Longitude: -2.4448 / 2°26'41"W

OS Eastings: 370273.653757

OS Northings: 349861.205707

OS Grid: SJ702498

Mapcode National: GBR 7X.D0NR

Mapcode Global: WH9BC.FQ0C

Entry Name: Hall Bank moated site, Wybunbury

Scheduled Date: 14 November 1969

Last Amended: 22 May 1991

Source: Historic England

Source ID: 1012118

English Heritage Legacy ID: 13438

County: Cheshire East

Civil Parish: Wybunbury

Built-Up Area: Wybunbury

Traditional County: Cheshire

Lieutenancy Area (Ceremonial County): Cheshire

Church of England Parish: Wybunbury St Chad

Church of England Diocese: Chester


The monument known as Hall Bank lies E of St Chad's church and is a well
preserved moated site approached by a long earthen causeway.
The site consists of a raised island c.60m square upon which is an L-shaped
scarp defining an elevated area interpreted as marking the position of the
original hall. A dry moat up to 12m wide x 1-2m deep surrounds the island,
and a wide outer bank encircling the moat has outlet channels cut through it
at the SW and SE corners.

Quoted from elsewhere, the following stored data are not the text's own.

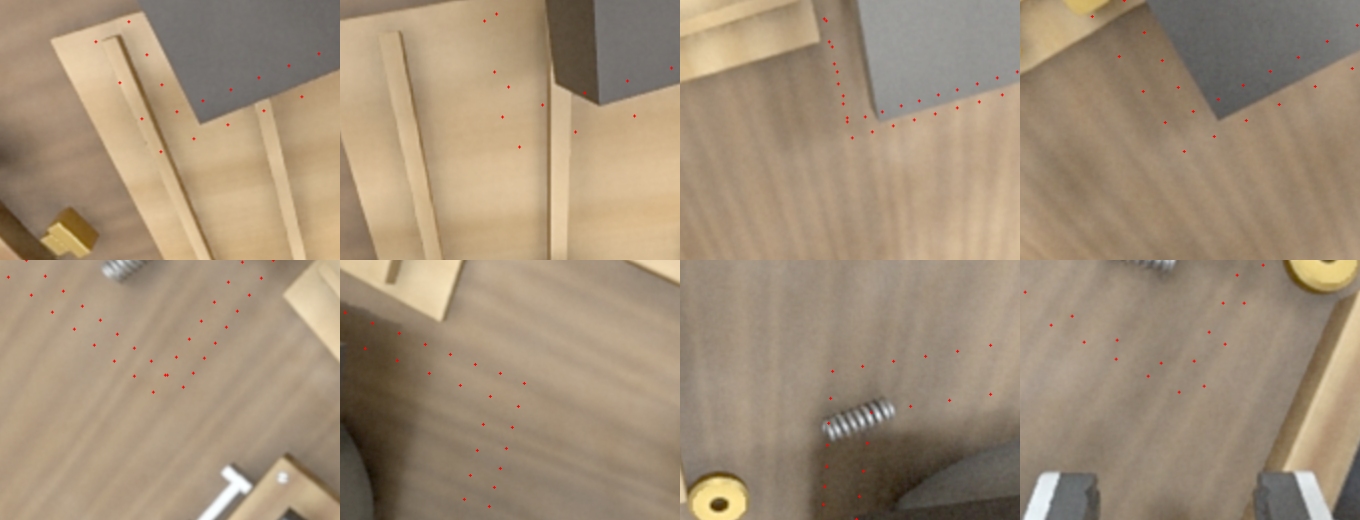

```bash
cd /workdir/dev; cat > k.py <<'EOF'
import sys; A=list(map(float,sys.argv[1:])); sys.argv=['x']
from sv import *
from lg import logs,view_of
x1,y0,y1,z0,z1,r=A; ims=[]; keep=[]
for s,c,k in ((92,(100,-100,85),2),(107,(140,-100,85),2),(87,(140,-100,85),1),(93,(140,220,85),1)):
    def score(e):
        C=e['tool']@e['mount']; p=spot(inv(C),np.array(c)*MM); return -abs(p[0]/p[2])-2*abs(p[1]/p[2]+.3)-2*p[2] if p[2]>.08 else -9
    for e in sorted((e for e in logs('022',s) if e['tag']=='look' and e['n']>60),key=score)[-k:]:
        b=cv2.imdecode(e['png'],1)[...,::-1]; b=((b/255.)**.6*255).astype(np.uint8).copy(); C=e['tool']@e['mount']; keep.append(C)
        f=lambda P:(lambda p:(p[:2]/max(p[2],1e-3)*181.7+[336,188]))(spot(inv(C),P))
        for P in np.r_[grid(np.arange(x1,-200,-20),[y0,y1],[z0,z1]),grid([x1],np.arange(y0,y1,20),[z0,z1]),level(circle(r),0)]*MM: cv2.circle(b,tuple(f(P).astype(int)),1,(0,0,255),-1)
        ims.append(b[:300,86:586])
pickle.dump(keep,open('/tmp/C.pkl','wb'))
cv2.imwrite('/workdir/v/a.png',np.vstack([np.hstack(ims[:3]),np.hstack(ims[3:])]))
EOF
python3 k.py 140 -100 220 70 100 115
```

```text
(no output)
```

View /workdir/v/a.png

An unusual feature at this site is a substantial
raised causeway c.9m wide approaching from the W and leading to the outer
edge of the moat from where a bridge or drawbridge would have provided
access into the interior.
A second moated site of similar form lies 200m to the SW.
Most moats were constructed between 1250-1350 and are generally seen as the
prestigious residences of the Lords of the manor. The moat in such
circumstances marked the high status of the occupier, but also served to
deter casual raiders and wild animals.
All field boundaries are excluded from the scheduling, however, the ground
beneath these features is included.

The site of the monument is shown on the attached map extract.
It includes a 2 metre boundary around the archaeological features,
considered to be essential for the monument's support and preservation.

Source: Historic England

Reasons for Scheduling

Around 6,000 moated sites are known in England. They consist of wide ditches,
often or seasonally water-filled, partly or completely enclosing one or more
islands of dry ground on which stood domestic or religious buildings. In some
cases the islands were used for horticulture. The majority of moated sites
served as prestigious aristocratic and seigneurial residences with the
provision of a moat intended as a status symbol rather than a practical
military defence. The peak period during which moated sites were built was
between about 1250 and 1350 and by far the greatest concentration lies in
central and eastern parts of England. However, moated sites were built
throughout the medieval period, are widely scattered throughout England and
exhibit a high level of diversity in their forms and sizes. They form a
significant class of medieval monument and are important for the understanding
of the distribution of wealth and status in the countryside. Many examples
provide conditions favourable to the survival of organic remains.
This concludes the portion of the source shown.